For the dying individual, the retribution at the end of the purgatory is something which is reminiscent of ideas found in so many religions, and that is the idea of some kind of presence which leads one to death safely, be it akin to the Valkyrie taking Norse warriors from the battlefield into the halls of Valhalla, or the boatman Charon taking individuals across the river Styx. This presence is, really interestingly, not a god in a classical sense. As a character, Laurestine is entirely a construct of the band, and as I don’t think the band were creating any alternate worlds or mythologies that this record forms a part of, it is therefore a personal construct of the individual who is dying. I see this as something akin to Nietzsche bringing forward positive aspects of religion, and I could write further about this, but for me the band are making a really powerful point here which I’d like to explore in this piece (leaving the other point potentially for another time), namely that death is personal.

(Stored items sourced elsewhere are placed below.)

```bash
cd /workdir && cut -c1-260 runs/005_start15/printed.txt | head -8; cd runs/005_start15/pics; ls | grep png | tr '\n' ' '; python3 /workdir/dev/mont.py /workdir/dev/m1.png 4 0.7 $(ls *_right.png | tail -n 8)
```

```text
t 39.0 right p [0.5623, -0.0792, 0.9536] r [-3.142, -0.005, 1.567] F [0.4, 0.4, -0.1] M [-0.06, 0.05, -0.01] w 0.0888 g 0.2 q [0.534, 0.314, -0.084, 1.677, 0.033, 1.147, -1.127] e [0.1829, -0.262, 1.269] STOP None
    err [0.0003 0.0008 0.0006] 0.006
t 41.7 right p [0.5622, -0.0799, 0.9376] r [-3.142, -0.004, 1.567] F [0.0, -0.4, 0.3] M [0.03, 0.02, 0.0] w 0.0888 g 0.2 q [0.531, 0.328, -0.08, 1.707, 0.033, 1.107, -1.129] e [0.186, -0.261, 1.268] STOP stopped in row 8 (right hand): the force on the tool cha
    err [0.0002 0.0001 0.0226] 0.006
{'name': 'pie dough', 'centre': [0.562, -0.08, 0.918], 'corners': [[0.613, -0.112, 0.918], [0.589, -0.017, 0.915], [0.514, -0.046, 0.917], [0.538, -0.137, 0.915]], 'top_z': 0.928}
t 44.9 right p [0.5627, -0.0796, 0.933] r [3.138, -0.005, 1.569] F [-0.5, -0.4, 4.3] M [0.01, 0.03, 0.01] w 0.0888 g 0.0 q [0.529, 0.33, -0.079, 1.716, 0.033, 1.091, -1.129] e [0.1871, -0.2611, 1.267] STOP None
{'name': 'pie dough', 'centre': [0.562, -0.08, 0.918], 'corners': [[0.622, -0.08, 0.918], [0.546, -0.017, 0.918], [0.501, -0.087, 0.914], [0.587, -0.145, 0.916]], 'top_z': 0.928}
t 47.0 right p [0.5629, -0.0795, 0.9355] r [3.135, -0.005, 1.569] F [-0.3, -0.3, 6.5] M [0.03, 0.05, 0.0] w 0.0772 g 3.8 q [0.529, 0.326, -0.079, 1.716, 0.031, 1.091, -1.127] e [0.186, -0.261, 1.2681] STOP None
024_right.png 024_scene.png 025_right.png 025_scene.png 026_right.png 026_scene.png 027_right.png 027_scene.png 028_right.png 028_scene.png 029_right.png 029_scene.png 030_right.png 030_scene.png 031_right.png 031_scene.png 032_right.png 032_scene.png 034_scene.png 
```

Death cannot be something which we feel identically about to anyone else, and our death in the strictest sense will not be identical to that of anyone else. It’s part of the rich tapestry of existence; our non-existence is as diverse as our being here. The relief that the protagonist seems to feel, represented not only lyrically but through the magnificent strings soaring upwards towards the end of the record, is the relief of someone taking control over their end as much as over their living. In other words, we can only feel comfortable with our death when we accept that it is ours.
That is some morbid shit, potentially, but there is a reason I take this to be hugely positive. Understanding the inevitability of our death, and how personal that is, whilst we are living allows us to more critically engage in ourselves whilst living. If our death is personal, so too must our lives be personal – so we must live them as such. If we claim whatever it is that keeps us moving towards the end in the last seven minutes that our brains exist, then it is naturally the case that we claim the rest of our lives as ours too. The death is ultimately the ultimate stamp of “whoness” on a life which is developing “whoness” the entire time it exists. In other words, if death is the ultimate reflection on who we are, then it is also the ultimate reflection on who we are throughout the entire course of our progression towards that death. As Jean-Paul Sartre wrote in Being And Nothingness, “He is always becoming and if it were not for the contingency of death, he would never end.”
The dying mind in Laurestine is Laurestine’s creator, and Laurestine as an acceptance of death and moving away from living is the definer of the dying mind’s existence.